I could get used to this heart rate thing. My watch, which is a Polar watch, is nice. If you haven't read the post about me getting one, skip down below and then come back here. It'll make more sense.
I strapped on the sensor around my torso and went about my workout. One unexpected positive side effect was that the machines I used read my heart rate monitor as well. The bike I used to warm up and the treadmill I used during my cardio portion of my workout had the same measurements as my watch did.
My resting heart rate was at around 51 or so, which is pretty good. I got my heart rate up to around 120 after my 5-minute warmup session. I did four different weightlifting exercises, all on machines. I found that my third set in each was the one my heart rate increased the most afterwards. I got my heart rate up to the 140s during the third sets of all of them. For the most part, though, it was around 120 or 130.
On the cardio part, I saw some intersting things. I wish I could have kept track of the times and the heart rates during those specific times but I made some mental notes.
After my 5-minute warmup, my heart rate was at about 120 or so. Initially, my heart rate got up to around 160 when I ran at 7.3 and dipped down to the low 150s during the 5.7 times. At the end of my first 12-minutes of rounds, my heart rate was somewhere in the low 160s during the last 5.7 run. I walked three minutes and it got down to the high 140s.
But my heart rate was consistently high afteward. I was at or above 170 for most of the following 7.3 runs. During the last portion of my interval session, I noticed that my heart rate was staying higher. It was in the mid-160s during my 5.7 runs and got up to the mid-170s during the 7.3 runs. So even though I hadn't maintained the same consistent pace, my heart rate was going up and down and overall was pretty high, which is a good thing.
My two-minute sprint, which is at minutes 35 and 36 of the entire 42-minute session, were pretty high. I was at the high 170s and got up to my maximum heart rate of 187 by the end. It was interesting to see it climb and climb as I ran and ran. Monday was the fastest I've ever run on the 'mill before as I got it up to a 9.0. It was certainly challenging but something I was able to accomplish without a lot of extra effort, so I suppose in some ways it's time to amp up those cardio sessions. Maybe I'll go to a 6.0 and 7.5. We'll see.

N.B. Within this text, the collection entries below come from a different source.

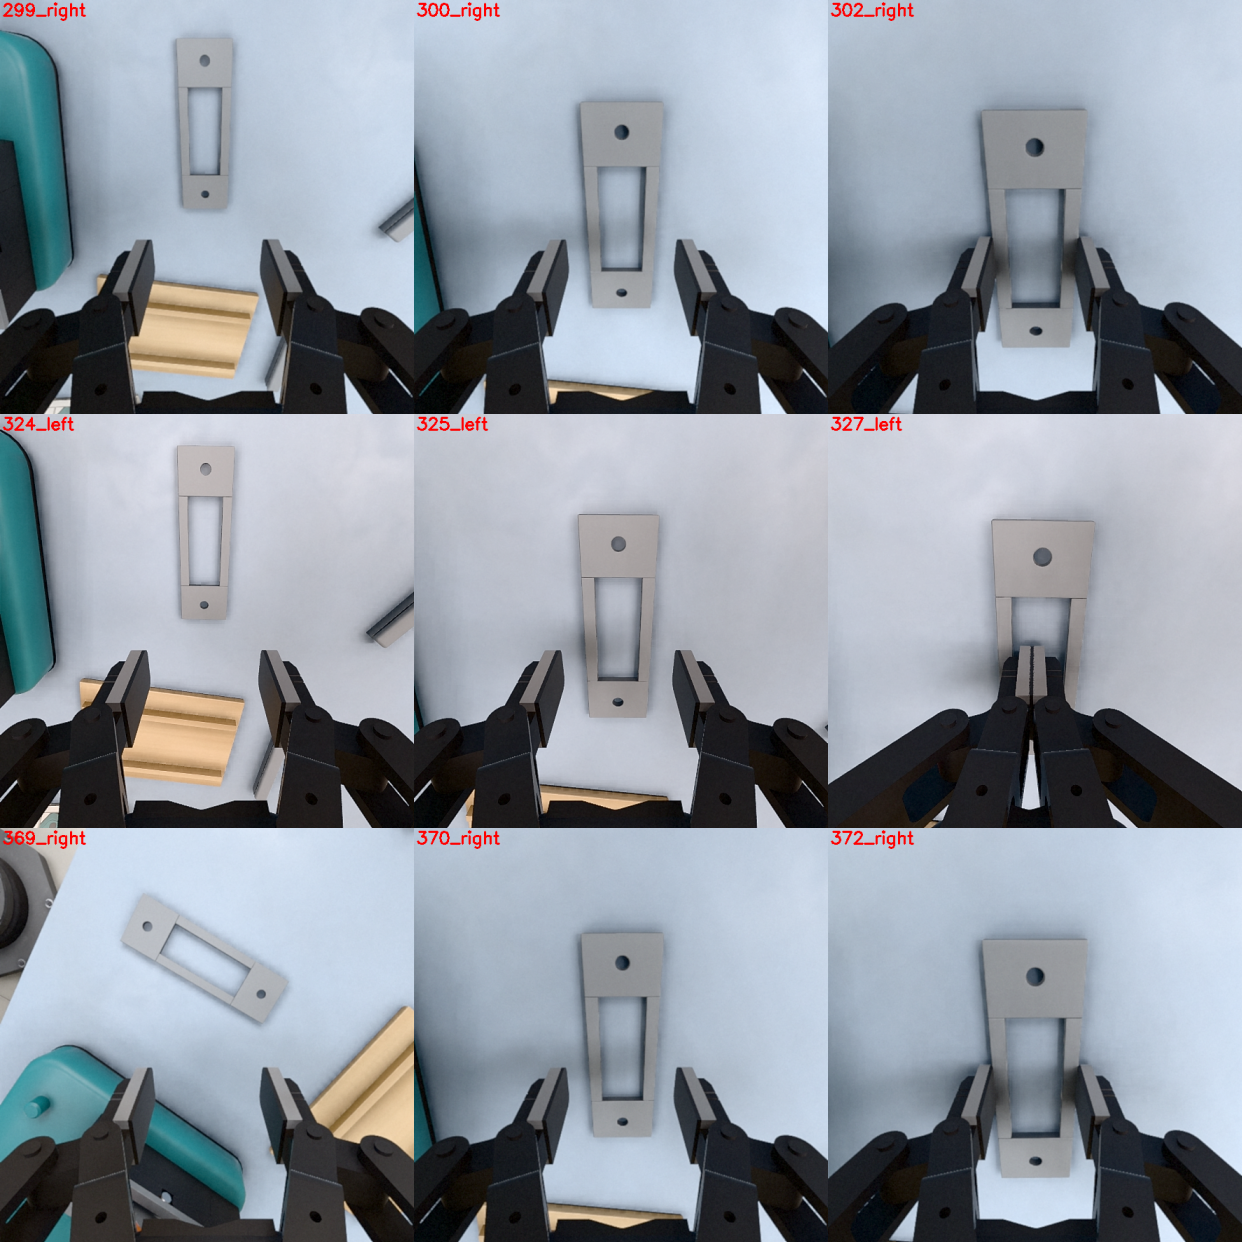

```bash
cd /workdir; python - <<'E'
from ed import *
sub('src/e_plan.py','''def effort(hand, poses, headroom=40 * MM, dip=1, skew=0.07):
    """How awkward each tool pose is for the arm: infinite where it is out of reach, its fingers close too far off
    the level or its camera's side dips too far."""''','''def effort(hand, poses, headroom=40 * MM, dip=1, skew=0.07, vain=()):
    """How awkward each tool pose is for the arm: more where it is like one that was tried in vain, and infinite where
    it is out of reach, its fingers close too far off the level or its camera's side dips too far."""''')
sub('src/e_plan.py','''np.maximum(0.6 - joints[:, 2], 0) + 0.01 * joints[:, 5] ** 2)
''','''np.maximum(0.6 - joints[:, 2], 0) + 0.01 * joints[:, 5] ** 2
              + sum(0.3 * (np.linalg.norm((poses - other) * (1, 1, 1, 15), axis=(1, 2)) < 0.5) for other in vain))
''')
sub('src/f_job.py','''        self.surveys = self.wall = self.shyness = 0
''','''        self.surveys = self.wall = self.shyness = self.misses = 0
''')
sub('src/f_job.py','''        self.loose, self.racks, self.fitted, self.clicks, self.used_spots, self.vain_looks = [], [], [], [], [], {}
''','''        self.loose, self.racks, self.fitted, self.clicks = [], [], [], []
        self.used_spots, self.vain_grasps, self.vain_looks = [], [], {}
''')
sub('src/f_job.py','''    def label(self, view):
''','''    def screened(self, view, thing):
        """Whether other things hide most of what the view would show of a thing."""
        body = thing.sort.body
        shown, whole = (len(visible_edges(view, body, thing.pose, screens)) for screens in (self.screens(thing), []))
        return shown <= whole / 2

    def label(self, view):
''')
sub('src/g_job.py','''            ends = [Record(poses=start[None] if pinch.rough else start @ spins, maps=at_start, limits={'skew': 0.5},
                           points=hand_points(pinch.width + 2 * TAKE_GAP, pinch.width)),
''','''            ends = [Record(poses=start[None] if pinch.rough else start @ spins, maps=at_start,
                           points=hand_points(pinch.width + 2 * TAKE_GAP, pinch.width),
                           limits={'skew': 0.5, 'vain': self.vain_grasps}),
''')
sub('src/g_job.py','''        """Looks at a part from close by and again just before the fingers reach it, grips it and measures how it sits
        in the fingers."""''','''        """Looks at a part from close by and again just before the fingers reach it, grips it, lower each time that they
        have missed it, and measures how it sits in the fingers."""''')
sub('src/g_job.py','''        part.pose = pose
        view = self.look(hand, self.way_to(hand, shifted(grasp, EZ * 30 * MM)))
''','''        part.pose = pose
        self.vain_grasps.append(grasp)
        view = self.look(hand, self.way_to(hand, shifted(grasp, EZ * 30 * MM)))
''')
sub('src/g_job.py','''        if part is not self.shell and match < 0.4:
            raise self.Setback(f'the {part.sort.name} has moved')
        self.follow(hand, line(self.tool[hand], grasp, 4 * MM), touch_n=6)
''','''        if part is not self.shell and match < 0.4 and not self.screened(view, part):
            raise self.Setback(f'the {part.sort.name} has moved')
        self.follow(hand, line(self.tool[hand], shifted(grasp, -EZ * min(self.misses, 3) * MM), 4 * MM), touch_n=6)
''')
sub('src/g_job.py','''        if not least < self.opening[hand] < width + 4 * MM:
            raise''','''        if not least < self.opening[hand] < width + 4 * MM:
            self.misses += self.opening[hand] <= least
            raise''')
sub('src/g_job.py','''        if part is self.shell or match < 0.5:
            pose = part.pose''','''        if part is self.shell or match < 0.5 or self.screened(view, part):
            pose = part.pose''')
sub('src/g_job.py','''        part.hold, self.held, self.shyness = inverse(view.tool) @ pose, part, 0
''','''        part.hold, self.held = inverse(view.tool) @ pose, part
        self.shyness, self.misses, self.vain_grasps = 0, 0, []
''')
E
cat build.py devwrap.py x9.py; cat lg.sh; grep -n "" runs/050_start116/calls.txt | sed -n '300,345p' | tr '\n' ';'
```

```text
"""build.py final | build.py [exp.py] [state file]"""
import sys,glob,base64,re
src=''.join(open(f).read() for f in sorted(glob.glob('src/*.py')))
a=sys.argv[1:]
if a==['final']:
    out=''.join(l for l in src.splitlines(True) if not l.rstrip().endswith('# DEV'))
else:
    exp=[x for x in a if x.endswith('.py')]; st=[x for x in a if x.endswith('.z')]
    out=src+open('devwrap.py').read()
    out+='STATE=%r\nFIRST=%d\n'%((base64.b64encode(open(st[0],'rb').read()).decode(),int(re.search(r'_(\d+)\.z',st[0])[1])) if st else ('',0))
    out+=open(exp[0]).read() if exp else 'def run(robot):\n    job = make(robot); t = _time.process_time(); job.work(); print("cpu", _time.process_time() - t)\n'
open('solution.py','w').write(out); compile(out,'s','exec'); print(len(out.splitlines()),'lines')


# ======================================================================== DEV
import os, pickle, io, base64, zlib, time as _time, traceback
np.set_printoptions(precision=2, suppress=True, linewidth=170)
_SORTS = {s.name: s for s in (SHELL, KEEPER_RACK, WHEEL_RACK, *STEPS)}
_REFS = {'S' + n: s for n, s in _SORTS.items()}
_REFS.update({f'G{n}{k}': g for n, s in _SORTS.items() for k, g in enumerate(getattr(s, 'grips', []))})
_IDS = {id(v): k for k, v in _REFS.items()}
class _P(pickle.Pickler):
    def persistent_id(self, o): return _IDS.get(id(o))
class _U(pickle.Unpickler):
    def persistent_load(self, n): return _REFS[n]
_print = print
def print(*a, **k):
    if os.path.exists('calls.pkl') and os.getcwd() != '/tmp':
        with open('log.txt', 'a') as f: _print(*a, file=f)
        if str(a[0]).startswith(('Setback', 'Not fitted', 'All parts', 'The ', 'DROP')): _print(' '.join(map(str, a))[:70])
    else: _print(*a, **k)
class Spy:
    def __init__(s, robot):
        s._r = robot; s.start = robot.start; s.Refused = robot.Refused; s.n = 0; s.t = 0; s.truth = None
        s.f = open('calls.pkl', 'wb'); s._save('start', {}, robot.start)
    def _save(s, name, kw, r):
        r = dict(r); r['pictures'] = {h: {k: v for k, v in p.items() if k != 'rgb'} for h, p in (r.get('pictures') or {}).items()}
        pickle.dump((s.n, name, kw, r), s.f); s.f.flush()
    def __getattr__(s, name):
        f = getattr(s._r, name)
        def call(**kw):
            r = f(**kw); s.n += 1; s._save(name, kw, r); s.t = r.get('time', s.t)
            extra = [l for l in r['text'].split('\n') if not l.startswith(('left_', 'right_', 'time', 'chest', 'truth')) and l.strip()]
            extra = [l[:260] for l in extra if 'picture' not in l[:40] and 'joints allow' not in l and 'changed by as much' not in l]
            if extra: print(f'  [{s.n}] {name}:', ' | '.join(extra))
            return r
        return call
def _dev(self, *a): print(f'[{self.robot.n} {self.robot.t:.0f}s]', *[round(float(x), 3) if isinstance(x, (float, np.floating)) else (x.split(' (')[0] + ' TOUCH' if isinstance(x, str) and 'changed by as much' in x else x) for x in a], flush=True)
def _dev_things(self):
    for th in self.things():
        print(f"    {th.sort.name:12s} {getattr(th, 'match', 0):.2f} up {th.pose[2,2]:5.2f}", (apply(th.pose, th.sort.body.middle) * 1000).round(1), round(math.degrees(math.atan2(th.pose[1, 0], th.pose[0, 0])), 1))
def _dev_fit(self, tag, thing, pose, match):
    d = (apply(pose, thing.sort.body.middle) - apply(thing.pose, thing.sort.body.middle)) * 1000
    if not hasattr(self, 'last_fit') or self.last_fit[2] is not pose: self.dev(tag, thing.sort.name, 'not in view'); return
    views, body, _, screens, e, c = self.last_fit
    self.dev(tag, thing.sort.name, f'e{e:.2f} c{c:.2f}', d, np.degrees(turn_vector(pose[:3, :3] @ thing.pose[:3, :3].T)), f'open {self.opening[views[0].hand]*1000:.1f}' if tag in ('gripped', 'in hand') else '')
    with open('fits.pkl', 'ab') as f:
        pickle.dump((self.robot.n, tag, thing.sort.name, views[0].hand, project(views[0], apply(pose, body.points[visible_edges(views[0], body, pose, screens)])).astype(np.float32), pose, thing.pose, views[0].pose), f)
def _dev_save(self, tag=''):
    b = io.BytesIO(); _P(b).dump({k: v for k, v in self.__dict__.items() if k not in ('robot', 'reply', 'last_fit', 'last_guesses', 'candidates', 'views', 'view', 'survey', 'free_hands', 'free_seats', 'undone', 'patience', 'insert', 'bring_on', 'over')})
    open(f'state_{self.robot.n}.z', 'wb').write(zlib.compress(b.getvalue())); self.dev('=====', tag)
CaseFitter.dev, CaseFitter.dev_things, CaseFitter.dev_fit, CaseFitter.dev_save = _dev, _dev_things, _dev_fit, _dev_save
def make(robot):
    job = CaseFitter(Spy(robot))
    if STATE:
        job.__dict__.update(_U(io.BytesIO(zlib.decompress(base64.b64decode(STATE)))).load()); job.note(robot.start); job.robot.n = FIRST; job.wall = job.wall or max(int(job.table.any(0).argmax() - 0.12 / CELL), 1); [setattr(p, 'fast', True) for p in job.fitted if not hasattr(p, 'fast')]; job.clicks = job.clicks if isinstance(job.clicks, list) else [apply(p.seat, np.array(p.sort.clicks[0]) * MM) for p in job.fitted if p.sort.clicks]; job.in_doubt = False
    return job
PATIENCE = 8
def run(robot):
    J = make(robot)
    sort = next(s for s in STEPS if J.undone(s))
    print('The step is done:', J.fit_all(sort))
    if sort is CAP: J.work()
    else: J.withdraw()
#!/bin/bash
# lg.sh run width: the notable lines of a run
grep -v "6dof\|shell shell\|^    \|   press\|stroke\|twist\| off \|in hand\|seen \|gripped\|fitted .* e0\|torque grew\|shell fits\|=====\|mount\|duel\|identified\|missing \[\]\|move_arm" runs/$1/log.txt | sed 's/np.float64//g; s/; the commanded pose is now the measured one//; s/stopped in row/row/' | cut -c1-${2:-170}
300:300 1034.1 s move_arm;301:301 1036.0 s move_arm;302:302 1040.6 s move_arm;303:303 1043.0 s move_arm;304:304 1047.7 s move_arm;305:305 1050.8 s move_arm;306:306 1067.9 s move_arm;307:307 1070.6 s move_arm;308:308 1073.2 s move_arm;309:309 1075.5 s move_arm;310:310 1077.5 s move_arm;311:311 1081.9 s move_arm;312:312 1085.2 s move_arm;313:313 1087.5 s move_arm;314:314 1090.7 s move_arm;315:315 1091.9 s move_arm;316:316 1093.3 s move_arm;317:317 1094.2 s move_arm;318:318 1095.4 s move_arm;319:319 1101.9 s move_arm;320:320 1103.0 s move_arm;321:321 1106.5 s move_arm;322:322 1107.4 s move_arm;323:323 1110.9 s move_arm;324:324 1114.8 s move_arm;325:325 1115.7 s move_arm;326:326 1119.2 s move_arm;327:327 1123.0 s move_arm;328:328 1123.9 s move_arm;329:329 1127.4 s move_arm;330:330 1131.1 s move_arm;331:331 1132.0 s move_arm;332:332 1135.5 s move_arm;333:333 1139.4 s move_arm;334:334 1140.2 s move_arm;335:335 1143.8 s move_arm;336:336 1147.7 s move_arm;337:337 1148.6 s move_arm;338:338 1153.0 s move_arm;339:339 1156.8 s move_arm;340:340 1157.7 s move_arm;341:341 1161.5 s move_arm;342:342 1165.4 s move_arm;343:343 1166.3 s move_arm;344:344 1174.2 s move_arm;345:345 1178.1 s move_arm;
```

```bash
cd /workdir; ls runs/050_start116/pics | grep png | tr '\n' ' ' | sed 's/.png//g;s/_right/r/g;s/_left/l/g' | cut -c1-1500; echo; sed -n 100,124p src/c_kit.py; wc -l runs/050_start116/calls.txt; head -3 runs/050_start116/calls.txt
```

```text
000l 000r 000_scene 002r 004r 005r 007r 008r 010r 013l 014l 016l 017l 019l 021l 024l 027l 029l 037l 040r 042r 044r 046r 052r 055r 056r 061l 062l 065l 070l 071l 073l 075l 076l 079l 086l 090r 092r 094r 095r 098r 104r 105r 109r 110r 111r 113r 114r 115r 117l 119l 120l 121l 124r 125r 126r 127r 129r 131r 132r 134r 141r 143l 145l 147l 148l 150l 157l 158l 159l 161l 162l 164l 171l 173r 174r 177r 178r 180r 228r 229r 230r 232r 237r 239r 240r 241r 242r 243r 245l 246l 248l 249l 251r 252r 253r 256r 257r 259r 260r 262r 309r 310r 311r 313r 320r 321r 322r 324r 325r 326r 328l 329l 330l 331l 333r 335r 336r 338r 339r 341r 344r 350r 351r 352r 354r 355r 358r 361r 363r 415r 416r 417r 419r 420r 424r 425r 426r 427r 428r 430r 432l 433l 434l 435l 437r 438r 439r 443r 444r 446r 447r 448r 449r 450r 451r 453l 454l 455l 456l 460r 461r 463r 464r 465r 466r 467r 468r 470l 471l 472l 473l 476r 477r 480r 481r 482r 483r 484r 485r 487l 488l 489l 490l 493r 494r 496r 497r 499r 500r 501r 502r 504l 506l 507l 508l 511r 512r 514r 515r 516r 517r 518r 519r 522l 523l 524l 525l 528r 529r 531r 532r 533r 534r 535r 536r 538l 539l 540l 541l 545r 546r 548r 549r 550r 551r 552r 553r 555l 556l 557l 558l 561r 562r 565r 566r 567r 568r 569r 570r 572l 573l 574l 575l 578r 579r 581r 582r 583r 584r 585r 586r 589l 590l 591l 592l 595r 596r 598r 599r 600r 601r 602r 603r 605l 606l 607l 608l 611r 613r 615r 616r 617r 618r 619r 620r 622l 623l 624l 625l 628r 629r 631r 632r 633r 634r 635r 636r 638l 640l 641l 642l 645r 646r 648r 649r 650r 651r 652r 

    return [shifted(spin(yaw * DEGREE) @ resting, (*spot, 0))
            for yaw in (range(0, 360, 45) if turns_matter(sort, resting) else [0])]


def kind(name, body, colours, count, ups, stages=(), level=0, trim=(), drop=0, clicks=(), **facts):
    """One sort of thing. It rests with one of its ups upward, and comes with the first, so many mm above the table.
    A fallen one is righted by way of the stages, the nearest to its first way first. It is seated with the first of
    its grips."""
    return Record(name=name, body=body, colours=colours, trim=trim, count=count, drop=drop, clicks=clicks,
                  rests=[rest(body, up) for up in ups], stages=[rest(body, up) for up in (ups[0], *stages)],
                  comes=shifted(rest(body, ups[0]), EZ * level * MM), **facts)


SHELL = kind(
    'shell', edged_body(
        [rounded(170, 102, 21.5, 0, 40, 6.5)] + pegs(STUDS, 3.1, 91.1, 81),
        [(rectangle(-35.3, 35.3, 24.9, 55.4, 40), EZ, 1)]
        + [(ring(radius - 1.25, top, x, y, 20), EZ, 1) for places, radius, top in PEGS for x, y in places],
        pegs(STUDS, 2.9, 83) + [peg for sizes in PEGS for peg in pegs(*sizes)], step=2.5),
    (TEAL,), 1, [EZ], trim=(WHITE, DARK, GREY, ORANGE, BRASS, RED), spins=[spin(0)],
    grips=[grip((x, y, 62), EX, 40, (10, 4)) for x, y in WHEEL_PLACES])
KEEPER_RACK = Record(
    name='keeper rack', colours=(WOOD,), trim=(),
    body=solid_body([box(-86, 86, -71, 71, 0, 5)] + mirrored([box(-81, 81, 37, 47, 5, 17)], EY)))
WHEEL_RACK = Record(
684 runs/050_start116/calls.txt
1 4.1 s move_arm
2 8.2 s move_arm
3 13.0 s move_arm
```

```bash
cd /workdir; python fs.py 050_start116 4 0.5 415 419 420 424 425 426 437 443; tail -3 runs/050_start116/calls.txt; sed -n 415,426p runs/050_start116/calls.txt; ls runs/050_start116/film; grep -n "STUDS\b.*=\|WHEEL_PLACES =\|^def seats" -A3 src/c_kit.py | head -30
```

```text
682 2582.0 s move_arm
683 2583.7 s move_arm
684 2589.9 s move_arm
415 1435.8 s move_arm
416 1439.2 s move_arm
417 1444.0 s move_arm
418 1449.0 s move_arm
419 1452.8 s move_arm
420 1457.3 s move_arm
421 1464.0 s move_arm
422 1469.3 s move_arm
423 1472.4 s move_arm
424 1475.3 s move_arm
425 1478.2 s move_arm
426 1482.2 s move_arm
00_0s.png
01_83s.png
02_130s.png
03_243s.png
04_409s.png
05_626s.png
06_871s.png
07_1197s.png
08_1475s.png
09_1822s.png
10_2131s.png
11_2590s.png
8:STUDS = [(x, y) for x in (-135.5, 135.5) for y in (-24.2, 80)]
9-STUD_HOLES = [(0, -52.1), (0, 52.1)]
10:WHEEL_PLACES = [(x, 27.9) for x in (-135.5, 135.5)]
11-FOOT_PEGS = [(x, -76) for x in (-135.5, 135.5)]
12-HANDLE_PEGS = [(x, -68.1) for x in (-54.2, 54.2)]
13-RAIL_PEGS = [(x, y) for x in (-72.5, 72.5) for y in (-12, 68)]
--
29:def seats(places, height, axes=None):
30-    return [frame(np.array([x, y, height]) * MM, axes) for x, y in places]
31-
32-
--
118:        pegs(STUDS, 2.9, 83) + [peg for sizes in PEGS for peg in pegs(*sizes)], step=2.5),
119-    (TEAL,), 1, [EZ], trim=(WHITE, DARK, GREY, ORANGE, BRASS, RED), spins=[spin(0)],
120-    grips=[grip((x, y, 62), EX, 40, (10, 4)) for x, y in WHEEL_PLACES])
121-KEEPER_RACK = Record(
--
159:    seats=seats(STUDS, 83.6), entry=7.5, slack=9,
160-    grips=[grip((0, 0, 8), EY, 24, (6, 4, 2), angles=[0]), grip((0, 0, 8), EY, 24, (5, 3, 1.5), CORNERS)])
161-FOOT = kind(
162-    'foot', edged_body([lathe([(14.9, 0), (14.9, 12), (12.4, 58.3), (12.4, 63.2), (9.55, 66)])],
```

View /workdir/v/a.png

So here are the statistics from my first Polar workout session:
Total time: 1:09:03
In zone: 36:40
Avg hr: 143
Max hr: 187
I'll have to figure out what my target heart rate zone is. If and when I go see my doctor I'll try and find that information out. Until then, I'll have to scour the Web to see what I come up with.
I suppose my next challenge will be using the Polar watch to see how I run during my outdoor running sessions, but for now I've been limited to the gym. I am anxious to see how I do outside with the watch so I'll go on a run this week with it and see how my heart rate differs from the gym workouts.